Tepi: Tepi berkisar dari dalam hingga sangat dangkal (lebih sulit). Gunakan posisi tangan terbuka. Bayangkan menampar tangan Anda ke jendela dan perlahan-lahan menyeretnya ke bawah sehingga ujung jari Anda berada di tepinya. Jangan menutup ibu jari Anda di atas jari telunjuk Anda (seperti pada kerutan penuh).
Contoh Latihan Hangboard
Tidak ada kekurangan program pelatihan hangboard dan banyak aliran pemikiran tentang bagaimana melakukannya. Beberapa program pelatihan dirancang di sekitar papan tertentu sementara papan lain menawarkan aplikasi pelatihan.
Di bawah ini hanya satu contoh rutinitas. Anda harus mengidentifikasi pegangan yang ingin Anda kerjakan dan menyesuaikan rencana pelatihan Anda agar sesuai dengan kebutuhan Anda. Mulailah dengan pegangan terbesar dan kerjakan yang lebih kecil.

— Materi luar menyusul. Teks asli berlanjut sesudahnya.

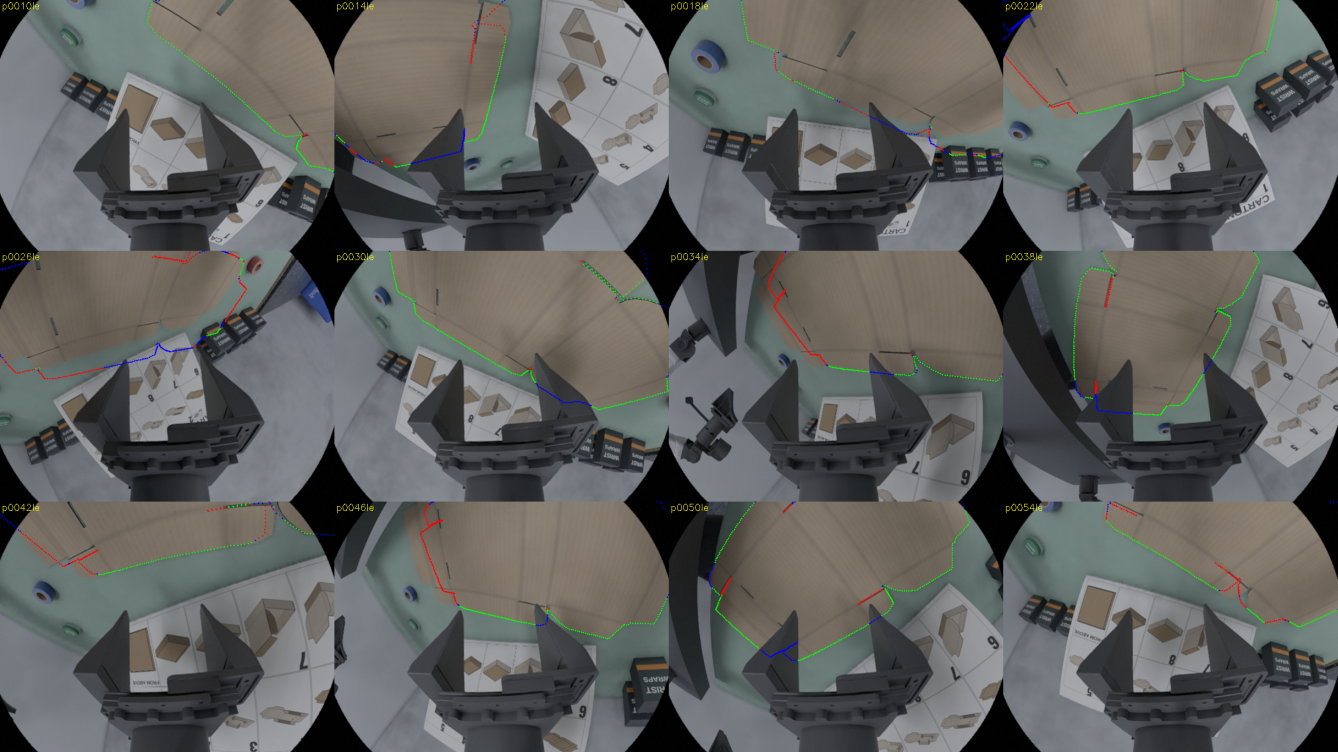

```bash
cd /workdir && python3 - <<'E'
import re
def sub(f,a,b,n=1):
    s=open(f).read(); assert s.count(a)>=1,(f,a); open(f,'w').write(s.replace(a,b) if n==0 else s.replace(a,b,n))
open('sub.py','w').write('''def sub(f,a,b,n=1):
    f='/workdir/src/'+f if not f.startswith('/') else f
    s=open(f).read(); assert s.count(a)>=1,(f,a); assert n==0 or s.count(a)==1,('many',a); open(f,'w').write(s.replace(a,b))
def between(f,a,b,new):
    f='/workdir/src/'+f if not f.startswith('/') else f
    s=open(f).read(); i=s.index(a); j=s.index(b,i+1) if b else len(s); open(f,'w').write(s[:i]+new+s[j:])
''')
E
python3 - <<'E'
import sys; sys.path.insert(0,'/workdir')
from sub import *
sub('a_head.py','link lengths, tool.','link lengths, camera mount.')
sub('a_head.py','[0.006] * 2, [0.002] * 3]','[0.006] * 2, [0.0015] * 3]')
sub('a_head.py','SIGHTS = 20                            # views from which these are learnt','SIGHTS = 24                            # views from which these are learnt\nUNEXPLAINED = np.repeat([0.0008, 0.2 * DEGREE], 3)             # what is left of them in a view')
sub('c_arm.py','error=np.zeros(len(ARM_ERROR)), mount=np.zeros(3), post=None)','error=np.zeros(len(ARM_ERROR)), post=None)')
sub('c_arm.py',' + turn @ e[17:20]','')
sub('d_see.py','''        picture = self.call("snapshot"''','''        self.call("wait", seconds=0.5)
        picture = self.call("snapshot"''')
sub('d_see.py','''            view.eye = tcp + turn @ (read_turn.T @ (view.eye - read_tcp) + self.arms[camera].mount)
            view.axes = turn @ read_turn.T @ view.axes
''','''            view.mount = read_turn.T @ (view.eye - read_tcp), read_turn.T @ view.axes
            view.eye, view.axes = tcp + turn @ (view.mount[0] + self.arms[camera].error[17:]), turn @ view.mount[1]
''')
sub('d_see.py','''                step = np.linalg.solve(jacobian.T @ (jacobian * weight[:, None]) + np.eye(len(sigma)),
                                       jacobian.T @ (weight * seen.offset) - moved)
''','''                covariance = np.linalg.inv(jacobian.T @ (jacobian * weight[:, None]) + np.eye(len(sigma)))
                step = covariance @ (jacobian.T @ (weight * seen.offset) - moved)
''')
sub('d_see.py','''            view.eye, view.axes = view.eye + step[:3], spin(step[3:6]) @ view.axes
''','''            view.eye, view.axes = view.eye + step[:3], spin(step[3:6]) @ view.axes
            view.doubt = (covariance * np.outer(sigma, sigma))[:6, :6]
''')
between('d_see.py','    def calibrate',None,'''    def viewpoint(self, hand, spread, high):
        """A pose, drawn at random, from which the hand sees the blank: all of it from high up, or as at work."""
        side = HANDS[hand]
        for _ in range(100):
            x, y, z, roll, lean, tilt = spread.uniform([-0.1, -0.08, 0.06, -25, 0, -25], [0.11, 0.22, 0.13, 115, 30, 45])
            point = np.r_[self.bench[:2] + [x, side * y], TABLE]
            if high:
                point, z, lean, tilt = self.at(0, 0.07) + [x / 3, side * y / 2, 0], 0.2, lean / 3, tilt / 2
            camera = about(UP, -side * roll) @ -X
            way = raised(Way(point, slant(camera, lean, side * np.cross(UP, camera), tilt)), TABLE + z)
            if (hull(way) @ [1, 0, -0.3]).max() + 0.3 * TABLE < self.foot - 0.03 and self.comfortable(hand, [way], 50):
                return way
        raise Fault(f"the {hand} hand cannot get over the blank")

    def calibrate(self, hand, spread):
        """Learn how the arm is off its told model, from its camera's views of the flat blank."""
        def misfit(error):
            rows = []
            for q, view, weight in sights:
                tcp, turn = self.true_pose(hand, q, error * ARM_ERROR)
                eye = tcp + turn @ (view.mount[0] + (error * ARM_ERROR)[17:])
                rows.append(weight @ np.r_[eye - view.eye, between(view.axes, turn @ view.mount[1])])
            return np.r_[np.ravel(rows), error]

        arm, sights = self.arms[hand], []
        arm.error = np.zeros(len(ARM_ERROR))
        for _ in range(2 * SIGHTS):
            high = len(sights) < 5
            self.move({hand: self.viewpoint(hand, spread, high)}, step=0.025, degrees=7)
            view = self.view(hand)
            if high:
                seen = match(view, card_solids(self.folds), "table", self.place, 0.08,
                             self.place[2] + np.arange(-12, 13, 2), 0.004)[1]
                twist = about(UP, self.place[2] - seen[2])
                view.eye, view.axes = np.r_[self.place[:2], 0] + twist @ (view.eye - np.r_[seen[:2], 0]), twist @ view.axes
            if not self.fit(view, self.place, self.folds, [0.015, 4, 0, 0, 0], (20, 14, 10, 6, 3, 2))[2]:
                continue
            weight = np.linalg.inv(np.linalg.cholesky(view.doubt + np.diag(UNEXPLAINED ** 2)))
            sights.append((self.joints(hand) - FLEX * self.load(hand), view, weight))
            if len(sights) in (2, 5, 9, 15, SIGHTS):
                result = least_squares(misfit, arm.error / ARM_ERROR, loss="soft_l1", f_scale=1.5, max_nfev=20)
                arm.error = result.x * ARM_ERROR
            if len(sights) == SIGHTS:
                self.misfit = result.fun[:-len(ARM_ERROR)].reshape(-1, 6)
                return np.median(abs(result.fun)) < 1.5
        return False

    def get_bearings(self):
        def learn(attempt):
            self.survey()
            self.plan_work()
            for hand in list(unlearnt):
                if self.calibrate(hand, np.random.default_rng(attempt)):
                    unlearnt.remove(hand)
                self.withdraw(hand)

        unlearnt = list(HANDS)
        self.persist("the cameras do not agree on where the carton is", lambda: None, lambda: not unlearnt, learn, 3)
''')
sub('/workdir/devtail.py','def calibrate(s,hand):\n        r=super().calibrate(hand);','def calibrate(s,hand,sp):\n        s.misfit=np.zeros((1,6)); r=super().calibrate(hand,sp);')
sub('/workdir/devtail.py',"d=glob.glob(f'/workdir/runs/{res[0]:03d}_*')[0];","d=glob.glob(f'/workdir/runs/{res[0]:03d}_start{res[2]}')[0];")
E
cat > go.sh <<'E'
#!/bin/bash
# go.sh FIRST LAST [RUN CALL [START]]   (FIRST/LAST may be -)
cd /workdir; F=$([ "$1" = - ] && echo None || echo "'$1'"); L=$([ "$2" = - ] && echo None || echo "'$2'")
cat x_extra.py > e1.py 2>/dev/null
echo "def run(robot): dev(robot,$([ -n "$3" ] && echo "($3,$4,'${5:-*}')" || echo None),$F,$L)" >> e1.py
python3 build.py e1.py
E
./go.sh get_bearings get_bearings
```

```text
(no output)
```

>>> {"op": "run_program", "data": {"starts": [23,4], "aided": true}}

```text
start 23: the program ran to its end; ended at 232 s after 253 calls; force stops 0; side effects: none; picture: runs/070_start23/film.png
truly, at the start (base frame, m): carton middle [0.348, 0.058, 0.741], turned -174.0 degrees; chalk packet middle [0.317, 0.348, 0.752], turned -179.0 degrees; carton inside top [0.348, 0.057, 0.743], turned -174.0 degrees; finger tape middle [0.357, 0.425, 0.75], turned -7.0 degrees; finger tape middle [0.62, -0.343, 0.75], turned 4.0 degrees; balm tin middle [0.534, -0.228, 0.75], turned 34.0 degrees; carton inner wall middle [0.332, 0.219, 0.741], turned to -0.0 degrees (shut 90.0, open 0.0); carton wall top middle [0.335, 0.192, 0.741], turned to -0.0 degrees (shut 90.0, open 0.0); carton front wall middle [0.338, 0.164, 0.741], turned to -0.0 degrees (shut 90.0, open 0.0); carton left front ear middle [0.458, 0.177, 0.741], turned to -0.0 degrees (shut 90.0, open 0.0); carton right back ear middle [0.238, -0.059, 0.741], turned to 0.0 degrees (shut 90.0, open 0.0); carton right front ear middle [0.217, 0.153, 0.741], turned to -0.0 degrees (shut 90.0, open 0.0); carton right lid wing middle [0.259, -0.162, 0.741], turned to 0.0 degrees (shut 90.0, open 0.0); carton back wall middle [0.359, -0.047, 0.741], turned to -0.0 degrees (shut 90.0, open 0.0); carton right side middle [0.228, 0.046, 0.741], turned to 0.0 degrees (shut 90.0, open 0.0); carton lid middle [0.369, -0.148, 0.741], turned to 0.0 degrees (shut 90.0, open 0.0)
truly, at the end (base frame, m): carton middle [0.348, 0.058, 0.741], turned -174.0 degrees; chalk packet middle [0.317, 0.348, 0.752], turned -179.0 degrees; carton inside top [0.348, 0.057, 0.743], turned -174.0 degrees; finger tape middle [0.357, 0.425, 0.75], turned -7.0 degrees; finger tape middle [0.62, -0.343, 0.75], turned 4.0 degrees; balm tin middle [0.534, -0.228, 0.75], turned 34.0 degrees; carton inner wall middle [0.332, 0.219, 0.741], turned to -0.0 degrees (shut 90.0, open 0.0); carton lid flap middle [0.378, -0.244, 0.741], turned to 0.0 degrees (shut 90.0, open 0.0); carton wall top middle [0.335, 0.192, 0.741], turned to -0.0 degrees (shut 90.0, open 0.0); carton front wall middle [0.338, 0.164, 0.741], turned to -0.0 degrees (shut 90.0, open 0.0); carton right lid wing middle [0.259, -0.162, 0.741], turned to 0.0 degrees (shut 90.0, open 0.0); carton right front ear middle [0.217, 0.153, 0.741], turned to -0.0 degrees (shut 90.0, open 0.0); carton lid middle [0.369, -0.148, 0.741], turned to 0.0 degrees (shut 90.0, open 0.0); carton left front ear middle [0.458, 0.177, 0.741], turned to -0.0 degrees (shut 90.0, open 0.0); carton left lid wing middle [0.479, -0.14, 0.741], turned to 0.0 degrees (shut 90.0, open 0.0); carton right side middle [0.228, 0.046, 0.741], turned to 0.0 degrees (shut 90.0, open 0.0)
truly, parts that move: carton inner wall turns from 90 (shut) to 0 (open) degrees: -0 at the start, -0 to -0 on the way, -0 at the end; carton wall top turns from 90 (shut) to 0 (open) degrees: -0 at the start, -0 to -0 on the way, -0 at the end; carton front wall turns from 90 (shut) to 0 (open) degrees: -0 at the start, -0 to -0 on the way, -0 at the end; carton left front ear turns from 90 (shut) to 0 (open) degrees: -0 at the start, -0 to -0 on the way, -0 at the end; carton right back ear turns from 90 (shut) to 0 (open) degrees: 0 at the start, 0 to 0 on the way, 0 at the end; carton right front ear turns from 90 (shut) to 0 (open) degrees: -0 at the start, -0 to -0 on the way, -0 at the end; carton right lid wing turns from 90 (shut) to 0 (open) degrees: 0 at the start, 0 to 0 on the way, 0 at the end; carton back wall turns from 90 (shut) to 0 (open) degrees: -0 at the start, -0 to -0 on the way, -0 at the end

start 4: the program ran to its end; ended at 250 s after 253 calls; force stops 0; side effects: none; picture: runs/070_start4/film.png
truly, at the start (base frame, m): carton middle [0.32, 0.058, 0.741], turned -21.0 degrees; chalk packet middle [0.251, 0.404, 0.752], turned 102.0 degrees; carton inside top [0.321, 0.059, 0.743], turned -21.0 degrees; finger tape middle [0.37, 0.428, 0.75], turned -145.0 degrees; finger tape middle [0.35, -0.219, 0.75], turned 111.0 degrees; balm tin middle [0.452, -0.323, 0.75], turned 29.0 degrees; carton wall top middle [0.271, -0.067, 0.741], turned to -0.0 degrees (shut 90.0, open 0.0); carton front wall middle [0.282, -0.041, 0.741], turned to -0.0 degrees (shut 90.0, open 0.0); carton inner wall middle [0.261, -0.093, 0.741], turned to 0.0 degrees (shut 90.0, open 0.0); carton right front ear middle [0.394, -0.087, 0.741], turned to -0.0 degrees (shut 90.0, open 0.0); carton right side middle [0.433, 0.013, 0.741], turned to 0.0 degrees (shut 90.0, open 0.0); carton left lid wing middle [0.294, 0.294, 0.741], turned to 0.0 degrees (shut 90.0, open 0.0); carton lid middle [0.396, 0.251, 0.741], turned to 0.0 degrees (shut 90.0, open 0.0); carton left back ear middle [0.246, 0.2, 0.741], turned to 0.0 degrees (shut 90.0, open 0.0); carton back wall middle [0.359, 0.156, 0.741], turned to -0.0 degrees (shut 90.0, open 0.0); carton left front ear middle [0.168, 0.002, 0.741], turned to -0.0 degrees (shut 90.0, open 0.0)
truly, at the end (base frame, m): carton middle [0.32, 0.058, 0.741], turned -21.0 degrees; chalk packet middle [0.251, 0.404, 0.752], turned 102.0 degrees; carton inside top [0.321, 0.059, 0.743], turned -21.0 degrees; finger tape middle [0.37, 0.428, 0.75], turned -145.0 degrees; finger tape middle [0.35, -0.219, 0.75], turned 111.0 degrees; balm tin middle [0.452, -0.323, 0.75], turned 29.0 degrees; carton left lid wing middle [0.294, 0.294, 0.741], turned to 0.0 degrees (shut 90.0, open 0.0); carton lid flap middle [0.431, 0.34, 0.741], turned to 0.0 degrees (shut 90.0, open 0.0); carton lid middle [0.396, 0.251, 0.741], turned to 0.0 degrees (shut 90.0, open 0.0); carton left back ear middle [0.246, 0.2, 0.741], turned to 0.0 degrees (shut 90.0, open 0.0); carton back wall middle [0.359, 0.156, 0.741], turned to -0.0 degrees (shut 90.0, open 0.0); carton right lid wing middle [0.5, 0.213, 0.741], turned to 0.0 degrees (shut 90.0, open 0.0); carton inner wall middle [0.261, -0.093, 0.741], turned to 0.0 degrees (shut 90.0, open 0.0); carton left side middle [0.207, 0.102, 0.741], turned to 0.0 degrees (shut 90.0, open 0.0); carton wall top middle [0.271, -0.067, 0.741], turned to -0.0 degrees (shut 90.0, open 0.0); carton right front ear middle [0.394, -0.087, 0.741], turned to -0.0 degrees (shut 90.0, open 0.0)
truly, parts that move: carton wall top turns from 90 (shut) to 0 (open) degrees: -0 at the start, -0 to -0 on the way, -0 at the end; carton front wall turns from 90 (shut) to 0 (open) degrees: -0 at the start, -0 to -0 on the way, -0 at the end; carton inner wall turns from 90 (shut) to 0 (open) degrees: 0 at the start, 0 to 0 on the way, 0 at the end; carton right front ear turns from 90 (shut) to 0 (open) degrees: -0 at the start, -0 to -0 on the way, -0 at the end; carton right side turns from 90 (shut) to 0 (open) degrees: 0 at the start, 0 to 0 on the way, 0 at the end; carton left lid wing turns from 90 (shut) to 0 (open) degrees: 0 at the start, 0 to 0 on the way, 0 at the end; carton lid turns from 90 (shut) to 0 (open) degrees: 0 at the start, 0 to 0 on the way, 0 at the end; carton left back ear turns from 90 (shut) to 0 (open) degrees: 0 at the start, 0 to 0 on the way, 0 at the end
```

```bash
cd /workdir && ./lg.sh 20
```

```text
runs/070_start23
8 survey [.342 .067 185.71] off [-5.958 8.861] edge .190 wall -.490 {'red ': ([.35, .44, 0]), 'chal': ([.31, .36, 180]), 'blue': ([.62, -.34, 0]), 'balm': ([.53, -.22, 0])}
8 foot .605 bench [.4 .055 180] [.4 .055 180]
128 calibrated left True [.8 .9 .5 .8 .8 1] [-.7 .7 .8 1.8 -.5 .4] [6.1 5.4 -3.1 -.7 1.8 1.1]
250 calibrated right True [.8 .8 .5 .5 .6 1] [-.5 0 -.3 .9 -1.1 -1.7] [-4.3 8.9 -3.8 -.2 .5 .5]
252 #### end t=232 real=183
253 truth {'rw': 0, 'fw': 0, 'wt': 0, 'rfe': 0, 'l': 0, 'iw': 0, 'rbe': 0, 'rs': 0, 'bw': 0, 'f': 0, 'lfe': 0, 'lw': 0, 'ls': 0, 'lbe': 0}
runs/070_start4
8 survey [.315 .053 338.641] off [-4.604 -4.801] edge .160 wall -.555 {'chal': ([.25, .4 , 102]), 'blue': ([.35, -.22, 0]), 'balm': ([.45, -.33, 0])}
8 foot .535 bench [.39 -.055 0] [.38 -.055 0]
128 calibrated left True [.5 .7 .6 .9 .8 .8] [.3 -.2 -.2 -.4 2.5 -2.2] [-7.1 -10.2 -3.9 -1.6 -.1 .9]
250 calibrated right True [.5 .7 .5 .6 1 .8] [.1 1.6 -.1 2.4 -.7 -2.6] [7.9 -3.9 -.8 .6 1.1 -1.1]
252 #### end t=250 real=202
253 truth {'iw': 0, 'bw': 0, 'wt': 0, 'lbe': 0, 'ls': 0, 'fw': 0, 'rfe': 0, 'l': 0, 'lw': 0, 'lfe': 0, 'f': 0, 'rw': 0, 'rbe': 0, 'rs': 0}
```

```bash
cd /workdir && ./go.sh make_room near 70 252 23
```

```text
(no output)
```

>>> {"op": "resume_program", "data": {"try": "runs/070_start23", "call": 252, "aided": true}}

- Di setiap posisi pegangan, Anda akan menggantung dengan siku sedikit ditekuk selama 7 hingga 10 detik. Kemudian istirahat selama 5 detik. Ulangi urutan itu sebanyak 6 kali.
- Istirahat selama 3 menit di antara setiap set.
- Berhenti pada indikasi pertama rasa sakit atau kesemutan di jari-jari Anda.
Pemanasan: Penting untuk melakukan pemanasan terlebih dahulu sebelum Anda mulai menggantung. Lakukan sekitar 20 hingga 30 menit pendakian mudah atau bouldering atau traversing rendah di dinding panjat. Jika Anda tidak dapat melakukan olahraga panjat tebing, lakukan pemanasan dengan "dead hang" selama 20 atau 30 detik (bertahan pada pegangan terbesar, biasanya terdapat di bagian atas papan) dan beberapa set pull-up.
Pemanasan: 20-30 menit pendakian mudah atau traversing ringan, atau beberapa set pull-up
Kendi: Tunggu selama 7-10 detik. Istirahat selama 5 detik. Ulangi 6 kali.
Istirahat: 3 menit
Saku: Dengan tiga jari di saku, gantung selama 7 hingga 10 detik. Istirahat selama 5 detik. Ulangi 6 kali.
Istirahat: 3 menit
Tepian: Pada tepi sedang menggunakan pegangan tangan terbuka, gantung selama 7 hingga 10 detik. Istirahat selama 5 detik. Ulangi 6 kali.
Istirahat: 3 menit
Mencubit: Pada cubitan sedang, gantung selama 7 hingga 10 detik. Istirahat selama 5 detik. Ulangi 6 kali.
Istirahat: 3 menit
lereng: Gunakan sloper besar, gantung selama 7 hingga 10 detik. Istirahat selama 5 detik. Ulangi 6 kali.
Pemulihan: Lakukan peregangan ringan.